Et mon oncle, tout jeune prêtre, qui fait couler l’eau du baptême sur mon front et me marque de l’huile sainte.
J’y pense fort, car c’est un moment fondateur de ma vie. Et elle était là.
D’ailleurs, elle a toujours été là pour moi. On est un peu chouchoutée quand on a une marraine qui n’a pas pu avoir d’enfant. Presque toujours, elle m’a appelée “ma fille”. Et d’une certaine manière, je l’étais, même si les liens du sang entre nous deux étaient un peu ténus.
Elle avait très peu pour vivre, mais pas un Noël sans que j’aie mon cadeau, une montre, que j’ai gardée précieusement, le jour de ma communion, et puis des cadeaux d’adolescente, comme ce petit poste de radio blanc qui m’a rendue si heureuse quand je pouvais écouter le Hit parade dans ma chambre. Une paire de draps vert pomme à petites fleurs blanches que j’ai encore, aussi. Elle prenait sur son indigence pour me choyer.

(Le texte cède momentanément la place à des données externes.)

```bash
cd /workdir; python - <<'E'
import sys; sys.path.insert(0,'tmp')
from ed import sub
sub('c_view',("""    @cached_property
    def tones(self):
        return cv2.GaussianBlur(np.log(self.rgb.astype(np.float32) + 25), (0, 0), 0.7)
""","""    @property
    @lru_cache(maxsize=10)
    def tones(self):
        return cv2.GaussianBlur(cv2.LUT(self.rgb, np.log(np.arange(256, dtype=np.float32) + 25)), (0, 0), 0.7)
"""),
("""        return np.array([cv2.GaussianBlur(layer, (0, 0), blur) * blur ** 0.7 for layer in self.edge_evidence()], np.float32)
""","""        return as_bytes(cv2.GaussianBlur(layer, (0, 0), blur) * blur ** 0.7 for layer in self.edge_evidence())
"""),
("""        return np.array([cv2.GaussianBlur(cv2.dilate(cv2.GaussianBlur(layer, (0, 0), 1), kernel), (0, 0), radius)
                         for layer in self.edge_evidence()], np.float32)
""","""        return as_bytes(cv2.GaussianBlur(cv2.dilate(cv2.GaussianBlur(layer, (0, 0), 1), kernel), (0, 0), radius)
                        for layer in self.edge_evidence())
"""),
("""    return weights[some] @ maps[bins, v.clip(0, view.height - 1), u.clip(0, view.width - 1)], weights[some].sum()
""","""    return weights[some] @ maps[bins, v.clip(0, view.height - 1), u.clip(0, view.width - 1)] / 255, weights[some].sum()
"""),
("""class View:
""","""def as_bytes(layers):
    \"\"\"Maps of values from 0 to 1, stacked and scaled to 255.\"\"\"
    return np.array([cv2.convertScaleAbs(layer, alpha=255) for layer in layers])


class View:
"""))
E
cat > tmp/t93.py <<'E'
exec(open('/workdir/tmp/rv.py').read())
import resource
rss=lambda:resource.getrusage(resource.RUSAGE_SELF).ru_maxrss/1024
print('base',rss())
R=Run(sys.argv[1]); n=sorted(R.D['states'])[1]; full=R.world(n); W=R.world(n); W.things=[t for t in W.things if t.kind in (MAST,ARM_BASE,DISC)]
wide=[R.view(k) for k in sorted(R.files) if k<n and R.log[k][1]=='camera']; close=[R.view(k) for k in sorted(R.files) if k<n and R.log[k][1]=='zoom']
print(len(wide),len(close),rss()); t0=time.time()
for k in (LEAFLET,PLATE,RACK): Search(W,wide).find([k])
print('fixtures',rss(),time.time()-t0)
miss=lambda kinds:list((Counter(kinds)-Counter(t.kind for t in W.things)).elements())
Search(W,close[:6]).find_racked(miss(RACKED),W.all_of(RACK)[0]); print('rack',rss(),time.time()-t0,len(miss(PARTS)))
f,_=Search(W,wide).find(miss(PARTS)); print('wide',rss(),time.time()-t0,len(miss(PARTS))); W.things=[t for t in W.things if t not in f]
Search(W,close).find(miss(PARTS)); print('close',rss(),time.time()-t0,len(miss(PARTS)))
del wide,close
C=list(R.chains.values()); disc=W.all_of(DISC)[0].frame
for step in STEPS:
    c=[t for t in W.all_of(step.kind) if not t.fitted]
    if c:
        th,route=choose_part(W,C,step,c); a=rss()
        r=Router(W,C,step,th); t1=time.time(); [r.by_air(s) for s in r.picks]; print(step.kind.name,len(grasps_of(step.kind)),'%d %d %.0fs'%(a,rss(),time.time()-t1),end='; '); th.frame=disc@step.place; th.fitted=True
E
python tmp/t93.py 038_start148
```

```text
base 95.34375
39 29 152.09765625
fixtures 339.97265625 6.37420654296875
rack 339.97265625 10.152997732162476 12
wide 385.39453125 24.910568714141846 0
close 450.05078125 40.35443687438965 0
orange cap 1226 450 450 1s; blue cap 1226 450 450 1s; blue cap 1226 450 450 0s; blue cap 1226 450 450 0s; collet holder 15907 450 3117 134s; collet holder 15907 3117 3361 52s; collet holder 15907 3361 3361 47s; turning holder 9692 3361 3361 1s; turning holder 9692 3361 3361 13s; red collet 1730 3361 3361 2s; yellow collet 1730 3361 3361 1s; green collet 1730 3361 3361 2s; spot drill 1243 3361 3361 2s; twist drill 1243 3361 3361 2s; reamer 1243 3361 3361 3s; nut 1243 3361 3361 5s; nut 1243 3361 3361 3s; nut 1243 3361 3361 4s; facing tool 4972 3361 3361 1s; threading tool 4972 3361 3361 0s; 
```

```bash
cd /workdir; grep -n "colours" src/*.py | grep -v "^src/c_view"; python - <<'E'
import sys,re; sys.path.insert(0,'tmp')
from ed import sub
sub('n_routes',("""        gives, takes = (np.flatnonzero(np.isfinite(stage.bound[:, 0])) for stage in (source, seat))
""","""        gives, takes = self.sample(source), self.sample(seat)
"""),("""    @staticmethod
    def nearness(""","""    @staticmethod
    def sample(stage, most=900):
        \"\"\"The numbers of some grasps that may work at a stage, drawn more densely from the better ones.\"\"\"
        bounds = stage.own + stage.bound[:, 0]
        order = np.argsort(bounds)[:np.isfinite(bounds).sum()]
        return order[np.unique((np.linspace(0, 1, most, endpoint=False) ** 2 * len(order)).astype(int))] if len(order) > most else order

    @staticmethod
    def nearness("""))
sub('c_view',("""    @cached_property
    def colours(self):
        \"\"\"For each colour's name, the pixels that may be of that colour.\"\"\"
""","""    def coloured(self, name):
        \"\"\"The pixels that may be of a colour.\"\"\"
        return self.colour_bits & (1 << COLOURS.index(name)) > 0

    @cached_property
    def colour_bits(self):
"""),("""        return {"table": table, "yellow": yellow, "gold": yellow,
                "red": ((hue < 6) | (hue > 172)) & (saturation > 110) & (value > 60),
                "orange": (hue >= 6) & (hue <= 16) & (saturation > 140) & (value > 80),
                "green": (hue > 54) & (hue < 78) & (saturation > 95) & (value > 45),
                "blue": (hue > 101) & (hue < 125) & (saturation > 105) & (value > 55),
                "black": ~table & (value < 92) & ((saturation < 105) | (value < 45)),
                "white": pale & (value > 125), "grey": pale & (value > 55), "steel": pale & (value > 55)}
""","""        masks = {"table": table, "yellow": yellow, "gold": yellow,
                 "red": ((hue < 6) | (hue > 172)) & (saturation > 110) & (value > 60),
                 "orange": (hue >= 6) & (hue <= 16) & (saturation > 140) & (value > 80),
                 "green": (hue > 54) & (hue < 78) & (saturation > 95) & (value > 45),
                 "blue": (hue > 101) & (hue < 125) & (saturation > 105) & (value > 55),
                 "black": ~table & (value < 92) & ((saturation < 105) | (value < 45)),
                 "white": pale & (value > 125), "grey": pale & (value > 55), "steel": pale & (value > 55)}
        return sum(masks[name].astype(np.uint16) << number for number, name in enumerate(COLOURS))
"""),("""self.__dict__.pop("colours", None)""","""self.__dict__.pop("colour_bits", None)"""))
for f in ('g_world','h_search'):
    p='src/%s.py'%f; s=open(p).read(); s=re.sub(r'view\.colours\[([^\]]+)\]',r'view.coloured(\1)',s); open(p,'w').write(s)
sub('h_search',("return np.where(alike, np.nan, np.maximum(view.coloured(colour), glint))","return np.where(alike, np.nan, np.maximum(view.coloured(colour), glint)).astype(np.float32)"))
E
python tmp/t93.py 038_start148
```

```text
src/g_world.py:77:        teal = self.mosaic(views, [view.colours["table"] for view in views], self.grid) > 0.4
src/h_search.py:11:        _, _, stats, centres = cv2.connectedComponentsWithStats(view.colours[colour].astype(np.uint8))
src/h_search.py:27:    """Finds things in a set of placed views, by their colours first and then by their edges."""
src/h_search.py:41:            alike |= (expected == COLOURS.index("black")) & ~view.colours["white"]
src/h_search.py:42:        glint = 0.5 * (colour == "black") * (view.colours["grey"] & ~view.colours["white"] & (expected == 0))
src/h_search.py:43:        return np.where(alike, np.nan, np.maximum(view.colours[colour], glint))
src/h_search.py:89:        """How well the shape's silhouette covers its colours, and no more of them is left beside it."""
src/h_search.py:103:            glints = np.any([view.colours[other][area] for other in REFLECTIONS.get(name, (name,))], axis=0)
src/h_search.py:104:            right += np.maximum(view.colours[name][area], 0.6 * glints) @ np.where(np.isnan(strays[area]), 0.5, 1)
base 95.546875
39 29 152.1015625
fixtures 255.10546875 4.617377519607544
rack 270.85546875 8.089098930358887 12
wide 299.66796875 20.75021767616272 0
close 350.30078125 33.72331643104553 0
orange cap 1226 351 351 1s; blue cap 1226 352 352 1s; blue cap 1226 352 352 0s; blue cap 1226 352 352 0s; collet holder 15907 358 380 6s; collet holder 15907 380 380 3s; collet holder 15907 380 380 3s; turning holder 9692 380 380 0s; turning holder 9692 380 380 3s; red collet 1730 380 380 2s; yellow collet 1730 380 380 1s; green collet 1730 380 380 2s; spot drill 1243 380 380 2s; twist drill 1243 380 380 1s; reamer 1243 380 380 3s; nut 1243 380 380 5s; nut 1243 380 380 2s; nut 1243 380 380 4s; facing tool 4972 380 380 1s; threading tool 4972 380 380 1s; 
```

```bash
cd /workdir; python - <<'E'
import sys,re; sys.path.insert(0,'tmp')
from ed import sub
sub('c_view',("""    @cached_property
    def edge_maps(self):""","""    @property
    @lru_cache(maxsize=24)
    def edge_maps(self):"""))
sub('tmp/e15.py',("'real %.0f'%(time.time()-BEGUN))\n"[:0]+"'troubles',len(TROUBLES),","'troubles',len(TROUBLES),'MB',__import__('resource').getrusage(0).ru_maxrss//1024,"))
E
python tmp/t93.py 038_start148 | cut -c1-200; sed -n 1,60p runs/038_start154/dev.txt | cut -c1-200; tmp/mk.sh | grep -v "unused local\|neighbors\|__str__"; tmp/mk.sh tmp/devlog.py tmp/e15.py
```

J’ai pris conscience de la haute valeur de ses gestes d’amour à l’âge adulte. J’allais la voir de temps en temps, en famille, puis seule, avec ou sans enfant. Elle était douée pour raconter de vieilles anecdotes familiales qui nous faisaient rire ou aussi grincer des dents. Pas toujours facile, une vie de famille au sens élargi dans un milieu rural un peu abrupt…
Puis la maladie, sournoise, qui l’a fait paraître en quelques mois bien plus âgée que son âge véritable. Rongée de l’intérieur par des cellules impitoyables, elle dépérissait mais le cœur tenait bon. Elle racontait encore, et volontiers. Jusqu’à ce jeudi. Un coup de fil en pleine classe, je n’ai même pas eu besoin de décrocher pour savoir.
De sa chambre de soins palliatifs, sa dernière vue aura été une Vierge, les bras grands ouverts.
Elle m’a serrée contre son cœur au jour de mon baptême dans l’eau et l’Esprit.
Père, Fils, Esprit, Marie, serrez-la à votre tour contre vos cœurs ineffablement aimants !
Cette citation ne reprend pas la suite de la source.